Qualcomm has given the foundry order for its 3-nanometer (nm) application processor launching next year exclusively to TSMC, TheElec has learned.
The US chip giant has also given some of the foundry work for its 4nm application processor, the Snapdragon 8 Gen 1, to the Taiwanese chip giant, which it previously gave solely to Samsung Electronics, sources said.
TSMC, after receiving the order last year, has already put in the wafers for the chips that will be delivered to customers during the second quarter, they said.
Qualcomm made the decision to rely on TSMC more than Samsung as the latter is facing yield problems for its advanced process nodes, the sources said.
Samsung Foundry, the Korean tech giant’s contract chip-making business unit, is seeing a yield rate of around 35% for the Snapdragon 8 Gen 1, while the yield rate for Exynos 2200 is even lower than this, they added.
The higher yield on Snapdragon compared to Exynos was due to Qualcomm sending an executive and engineers to Samsung Foundry’s production site, which helped with solving some of the problems, one of the sources said.
But Qualcomm decided to add TSMC as a foundry for the chip as well as it believed it couldn’t sit back when the yield is so low amid the global chip shortage, they said.
Qualcomm told as such to Samsung mobile president TM Roh when he visited the US last year.
Samsung is auditing Samsung Foundry due to the failure of the business unit to meet the volume required by its mobile business unit as well as key customer Qualcomm, they added.

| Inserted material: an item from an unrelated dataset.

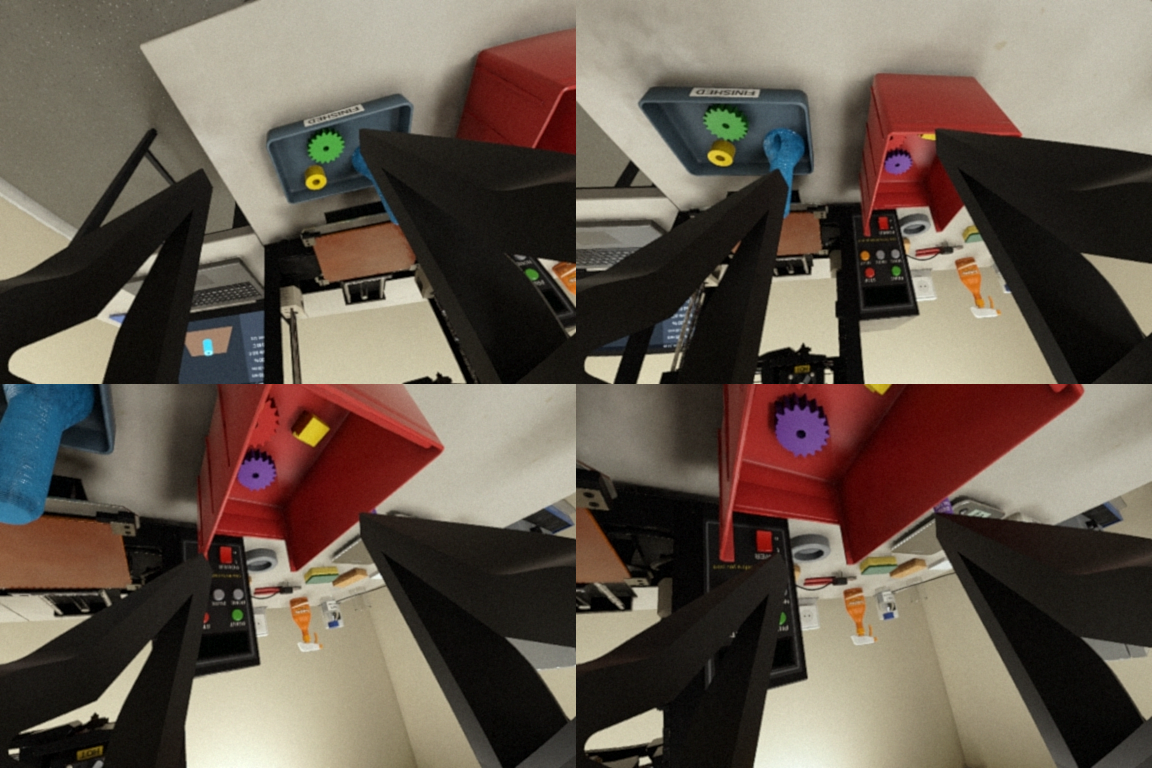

The decision by the US chip giant is a critical hit for the Korean tech giant as it has already lost the foundry order for Nvidia’s 7nm graphic card to TSMC last year.
If Qualcomm and Nvidia decide to wholly rely on TSMC going forward, Samsung would be losing two of the biggest fabless customers that foundry companies rely on for revenue.
However, Qualcomm has decided to continue to give the order for its 7nm RF chip to Samsung, with the promise to order more.